Yes, it may have involved alot of "technique" but why should that have to be so transparent--as if applying techniques in some ways other than what you perceive to be "simple" is an inherent flaw?  It's only an inherent flaw if after putting it your mouth it does not work--it doesn't taste really good--and then the techniques did not work or the chef's grasp of the value of those techniques--in service of creating his cuisine--let him down.  Anything else on the part of the diner is just bias or self-limiting tunnel vision. (You see this in alot of the dinosaur/traditionalists, who are utterly incapable of appreciating things for what they are--and not what they wished them to be.)  

I guess if you did want to start an argument you could consider the fact that I think the best chefs can do both--they can appreciate and cook simply with the purest best most politically correct media approved artisanally foraged or grown ingredients--AND--they can still correctly determine the potential value or attributes in more mundane, less pristine ingredients like canned corn or a commercial goat cheese or dried apricots or a clump of regular old fresh supermarket basil--and they have a deeper reservoir of creativity, skills, techniques, knowledge and palate from which to draw on.

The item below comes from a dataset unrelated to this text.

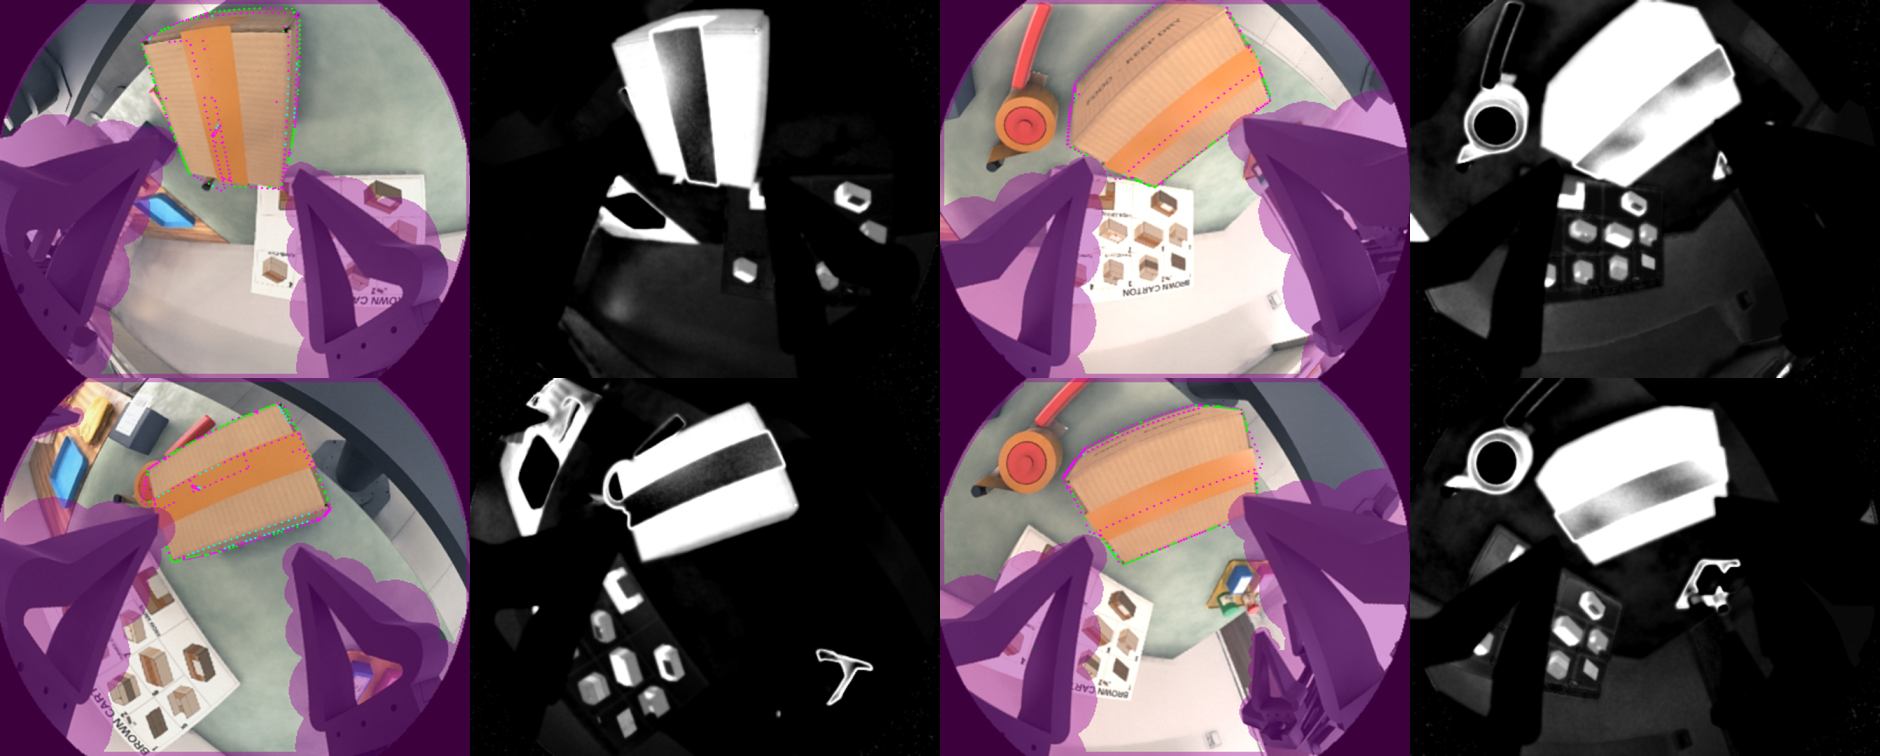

Discussion of these two supposed camps--the ingredients vs. applying techniques--is almost inherently flawed, as Shaw in a previous post has done an amazing job laying out.  Too often the naysayers--the traditonalists around here who say they prefer "simple" cooking or Italian cooking versus "French" cooking--are really talking about presentation or philosophy--how a dish "looks" when it is served and whether it looks like there was a lot of hand work that went into it or whether it looks like alot of effort and creativity and little steps went into it?  I'd suggest relying on that visual assessment drives alot of this misunderstanding.  One of the goals of the Adrias--and they have many goals--is to try to create things that taste more pure or more of themselves than you'd think possible--to use the freedom their culinary worldview provides them in order to tease or shock you into this realization--and this can be done with individual ingredients--textures or studies of a single ingredient--like pineapple--or this can be done with the way they deconstruct dishes--reworking the flavors and textures and ingredients of a dish--a clam chowder or a crema catalana flan--into something you wouldn't have thought possible.  You taste pineapple which transcends any taste of pineapple you've had previously--which is the counter to the Alice Waters mythology which asks what could be better than a perfect raw pineapple?  That is taken to be a rhetorical question according to the mantra; to Adria that is the jumping off point.  Therein lies the real debate.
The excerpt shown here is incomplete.